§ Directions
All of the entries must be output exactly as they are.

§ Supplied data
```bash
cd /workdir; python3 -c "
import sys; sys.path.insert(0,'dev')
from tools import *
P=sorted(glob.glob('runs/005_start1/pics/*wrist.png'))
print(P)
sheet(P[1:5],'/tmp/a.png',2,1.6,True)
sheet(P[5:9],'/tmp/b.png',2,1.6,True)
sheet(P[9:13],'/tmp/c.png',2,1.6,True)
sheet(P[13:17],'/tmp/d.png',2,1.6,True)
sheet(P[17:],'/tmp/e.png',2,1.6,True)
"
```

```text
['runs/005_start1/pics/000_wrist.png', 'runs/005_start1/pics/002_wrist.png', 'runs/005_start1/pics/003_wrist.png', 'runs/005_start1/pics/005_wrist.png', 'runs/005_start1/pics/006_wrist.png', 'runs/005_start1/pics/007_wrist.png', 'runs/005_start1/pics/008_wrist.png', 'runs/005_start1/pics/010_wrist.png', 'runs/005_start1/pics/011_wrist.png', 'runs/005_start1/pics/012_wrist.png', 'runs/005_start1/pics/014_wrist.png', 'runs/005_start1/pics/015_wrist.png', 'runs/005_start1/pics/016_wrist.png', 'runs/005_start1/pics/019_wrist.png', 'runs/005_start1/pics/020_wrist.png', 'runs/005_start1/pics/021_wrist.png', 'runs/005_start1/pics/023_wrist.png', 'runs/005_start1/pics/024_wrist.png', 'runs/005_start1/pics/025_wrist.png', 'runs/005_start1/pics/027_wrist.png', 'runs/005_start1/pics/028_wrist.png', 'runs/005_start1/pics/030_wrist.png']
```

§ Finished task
```bash
cd /workdir; python3 -c "
import sys; sys.path.insert(0,'dev')
from tools import *
P=sorted(glob.glob('runs/005_start1/pics/*wrist.png'))
print(P)
sheet(P[1:5],'/tmp/a.png',2,1.6,True)
sheet(P[5:9],'/tmp/b.png',2,1.6,True)
sheet(P[9:13],'/tmp/c.png',2,1.6,True)
sheet(P[13:17],'/tmp/d.png',2,1.6,True)
sheet(P[17:],'/tmp/e.png',2,1.6,True)
"
```

```text
['runs/005_start1/pics/000_wrist.png', 'runs/005_start1/pics/002_wrist.png', 'runs/005_start1/pics/003_wrist.png', 'runs/005_start1/pics/005_wrist.png', 'runs/005_start1/pics/006_wrist.png', 'runs/005_start1/pics/007_wrist.png', 'runs/005_start1/pics/008_wrist.png', 'runs/005_start1/pics/010_wrist.png', 'runs/005_start1/pics/011_wrist.png', 'runs/005_start1/pics/012_wrist.png', 'runs/005_start1/pics/014_wrist.png', 'runs/005_start1/pics/015_wrist.png', 'runs/005_start1/pics/016_wrist.png', 'runs/005_start1/pics/019_wrist.png', 'runs/005_start1/pics/020_wrist.png', 'runs/005_start1/pics/021_wrist.png', 'runs/005_start1/pics/023_wrist.png', 'runs/005_start1/pics/024_wrist.png', 'runs/005_start1/pics/025_wrist.png', 'runs/005_start1/pics/027_wrist.png', 'runs/005_start1/pics/028_wrist.png', 'runs/005_start1/pics/030_wrist.png']
```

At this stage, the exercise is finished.